Hi everyone.
Hope you're all doing well? And another huge congratulations to Hermya, who'll hopefully be joining us here soon.
Well, my little man finally fell asleep just there at 5pm, after being awake constantly since before 9am, so here's hoping for a few hours' peace! And a chance to get on MN! Can't believe he stayed awake so long. Usually a six hour stretch is as much as he goes! But I can't complain, cause I've been blessed with a baby that's slept brilliantly since he was a few days old (anywhere between 5 and 8.5hrs a night) Lucky me!
Anyway, things are mostly going very well. My 9lb 5.5oz baby is now (5wks on) a huge big lump who has now outgrown his 0-3mth baby gros! He weighed 11lb 11oz at his check last week, so God knows what he'll have put on by tomorrow!
I'm doing fine. Feeling much fitter so I think my iron levels must be back up again, though haven't had them checked yet. And I'm much less sore. Though, do you know what? See how I had a ventouse delivery in the end? Well I was gutted about it, cause I'd wanted to do it all naturally, and I actually asked had I not pushed hard enough, cause I felt quite upset about it. The answer I was given was that it wasn't unusual to have an assisted delivery, and that my baby was very big. Anyway, it was only after a couple of weeks that DH had LO in his arms and said "see that, that's the face LO was making when I first saw him, as he was coming out of you". Turns out my 9lb 5.5oz baby was also back to back - had the health visitor confirm it! No bloody wonder I found that last bit hard! And there was me looking at LO's swollen head and feeling guilty all the time! Wouldn't you have thought someone might've shared that information with me?! I know it all happened very quickly, with me arriving at hospital fully dilated and pushing, but still... It would have been nice to know.
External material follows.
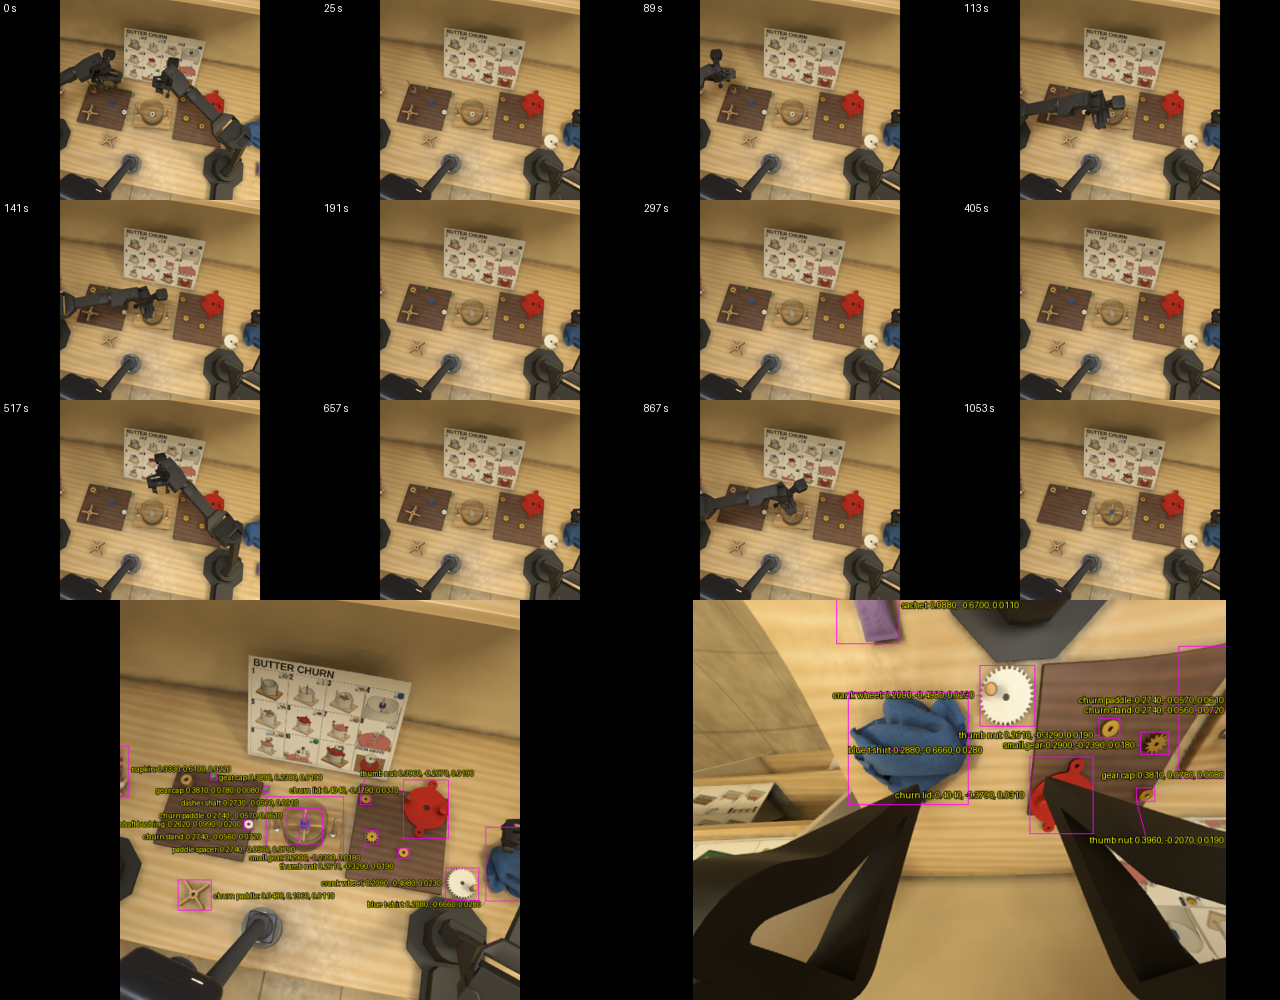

Very peed off!
Oh, and while I'm off on a rant... Bloody health visitor. Asked her two weeks ago why my left boob was hurting and why the milk flow seemed a bit slow. She reckoned it was to do with my positioning and attachment, cause I'm right handed. A week later, I was worse and asked again, and she suggested a blocked duct (which I'd wondered about in the first place but figured she'd have mentioned if it was a possiblilty!) Anyway, have since unblocked the duct and bf no longer hurts! Grr! Silly woman! If only she'd suggested that in the first place!
Anyway, now that I've got that off my (enormous 36K !) chest, I'll get on with telling you the real reason I've been putting off posting.
At ten days old, we had a visit out of the blue from a specialist dietician from our local children's hospital. The results had come back from LO's Guthrie test, and it turns out he has Phenylketonuria. It's a genetic condition (both DH and I are carriers of a duff gene) and is very rare (6-8 babies a year born with it in the whole country). And our little man has it. It's (in very simple form) an intolerance to protein and the treatment is a lifelong, very restricted diet. Without treatment, Lo would be badly disabled, so I should be (and am) grateful that, with such early diagnosis and treatment, he will be a perfectly fit, healthy and normal little boy/man, who just eats a little differently. But it is so unfair. At the moment, LO's having twice-weekly blood tests (which I'm having to do :( ), and is on a protein-free prescription formula, to supplement his intake of breastmilk, in order that he takes less from me (breastmilk contains protein, albeit not much, but more than he's able to handle). Anyway, later on, the blood tests will hopefully be weekly, which is good, but the diet will become worse. All sorts of things are out of bounds, and it has been hard to think that LO will probably never visit McDonald's, or have birthday cake at a friend's party, or choose which Easter egg he'd like, or eat a Christmas dinner, or go on holiday and have an ice-cream... He'll be on a vegan diet, but will have other restrictions too. Ugh, it's just horrible. But anyway. I'm rambling a lot. I just haven't felt right about posting and saying that he's fine, when obviously that's not strictly true, but at the same time, I haven't had the time or (physical or emotional) energy to try and explain things.
But, horrible as the whole thing's been and will be, I do have to keep thinking positive. My baby's just gorgeous, healthy in every other way, growing brilliantly - better than most - and he's going to have all the support we, and the rest of the family can possibly give him.
Right, that was a good old-fashioned long post from me! It'll probably kill the thread completely, cause no one'll have the time or energy to read it! Lol! But hopefully not. With everything up to date, it'd be nice to be able to post a bit more frequently again, and happy posts, rather than "bad news" ones!